The agency’s conclusion was clear. Until that profit-taking can be absorbed with out triggering rejection, $70,000 stays a ceiling, not a ground.
That view broadly matches how analysts at Bitunix crypto change described the current transfer.
These analysts informed CryptoSlate that Bitcoin’s fast surge above $70,000 had shaped what they known as a traditional upside liquidity sweep.
As a end result, they recognized the $69,500 to $70,500 space as probably the most concentrated zone of short stress and liquidity buildup.
According to Bitunix, lengthy leverage beneath $68,000 has largely been cleared, whereas secondary liquidity stays close to $64,000.
In its studying, the market has already accomplished the primary part of lengthy liquidation. The next query is whether or not overhead short positions will likely be squeezed exhausting sufficient to show resistance into a breakout.

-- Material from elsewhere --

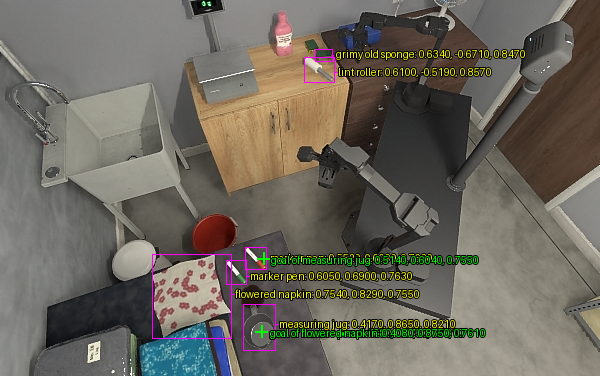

If repeated assessments above $69,000 fail to provide agency acceptance, Bitunix mentioned that zone could harden into a short-term resistance core and pull Bitcoin again into a vary.
On the opposite hand, if a high-volume breakout absorbs liquidity above $69,800, compelled short overlaying could comply with, and volatility could intensify.
Still, that doesn’t assure a straight line increased.
However, it will present that Bitcoin is more and more trying like an asset with room to maintain an upward momentum for the primary time in weeks.